Local Dose Coefficients for Radionuclide Contamination in Wounds.

Abstract

When a radiation accident has occurred that leads to radioactive material being imparted to a wound, this is treated as an internal contamination scenario. It is common for the material to transport throughout the body based upon biokinetics of the material in the body. While standard internal dosimetry approaches can be used to estimate committed effective dose from the insult, some material may get fixed for longer periods of time at the wound location, even after medical procedures such as decontamination and debridement have been applied. In this case, the radioactive material becomes a local dose contributor. This research was to generate local dose coefficients for radionuclide-contaminated wounds to supplement committed effective dose coefficients. These dose coefficients can be used to calculate activity limits at the wound site that could lead to a clinically significant dose.
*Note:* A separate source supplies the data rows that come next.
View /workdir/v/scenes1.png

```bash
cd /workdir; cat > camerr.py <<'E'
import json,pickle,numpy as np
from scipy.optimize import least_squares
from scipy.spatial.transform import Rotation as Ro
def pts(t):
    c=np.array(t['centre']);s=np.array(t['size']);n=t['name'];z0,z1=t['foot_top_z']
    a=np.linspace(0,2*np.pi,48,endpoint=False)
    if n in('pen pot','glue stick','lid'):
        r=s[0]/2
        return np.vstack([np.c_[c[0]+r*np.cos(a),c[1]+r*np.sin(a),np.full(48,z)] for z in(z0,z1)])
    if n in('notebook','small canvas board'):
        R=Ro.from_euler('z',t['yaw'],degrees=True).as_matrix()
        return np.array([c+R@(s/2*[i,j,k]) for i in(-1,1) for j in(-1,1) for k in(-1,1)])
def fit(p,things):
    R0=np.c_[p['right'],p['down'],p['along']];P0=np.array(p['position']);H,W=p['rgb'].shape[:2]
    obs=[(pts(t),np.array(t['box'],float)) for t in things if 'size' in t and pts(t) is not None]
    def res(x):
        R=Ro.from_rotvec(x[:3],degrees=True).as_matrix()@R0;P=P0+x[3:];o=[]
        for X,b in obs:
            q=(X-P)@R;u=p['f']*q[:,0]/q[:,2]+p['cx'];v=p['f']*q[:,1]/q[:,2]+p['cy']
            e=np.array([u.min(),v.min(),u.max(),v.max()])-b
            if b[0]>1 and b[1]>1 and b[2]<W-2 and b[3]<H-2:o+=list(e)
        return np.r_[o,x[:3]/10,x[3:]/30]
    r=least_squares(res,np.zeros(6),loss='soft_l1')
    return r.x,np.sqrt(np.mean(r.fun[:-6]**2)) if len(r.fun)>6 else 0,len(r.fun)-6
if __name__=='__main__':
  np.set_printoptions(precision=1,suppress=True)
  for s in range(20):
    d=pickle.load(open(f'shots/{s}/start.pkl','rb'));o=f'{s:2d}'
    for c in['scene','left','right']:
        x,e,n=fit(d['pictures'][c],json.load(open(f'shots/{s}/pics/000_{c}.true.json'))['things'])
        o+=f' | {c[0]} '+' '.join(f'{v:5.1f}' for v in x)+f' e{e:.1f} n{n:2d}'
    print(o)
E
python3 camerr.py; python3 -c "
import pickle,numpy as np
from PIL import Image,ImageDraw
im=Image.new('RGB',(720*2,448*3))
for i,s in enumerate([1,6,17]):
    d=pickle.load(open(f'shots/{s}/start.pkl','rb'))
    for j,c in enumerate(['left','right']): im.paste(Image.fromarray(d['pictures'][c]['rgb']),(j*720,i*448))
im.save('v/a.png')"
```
This is useful for emergency response to assist in decisions on medical treatment, including decorporation therapy. Wound models were created for injections, lacerations, abrasions, and burns, and the MCNP radiation transport code was used to simulate the dose to tissue considering 38 radionuclides. Biokinetic models accounted for biological removal of the radionuclides from the wound site. It was found that radionuclides that are not retained well at the wound site are likely of little concern locally, but for highly retained radionuclides, estimated local doses may require further investigation by medical and health physics personnel.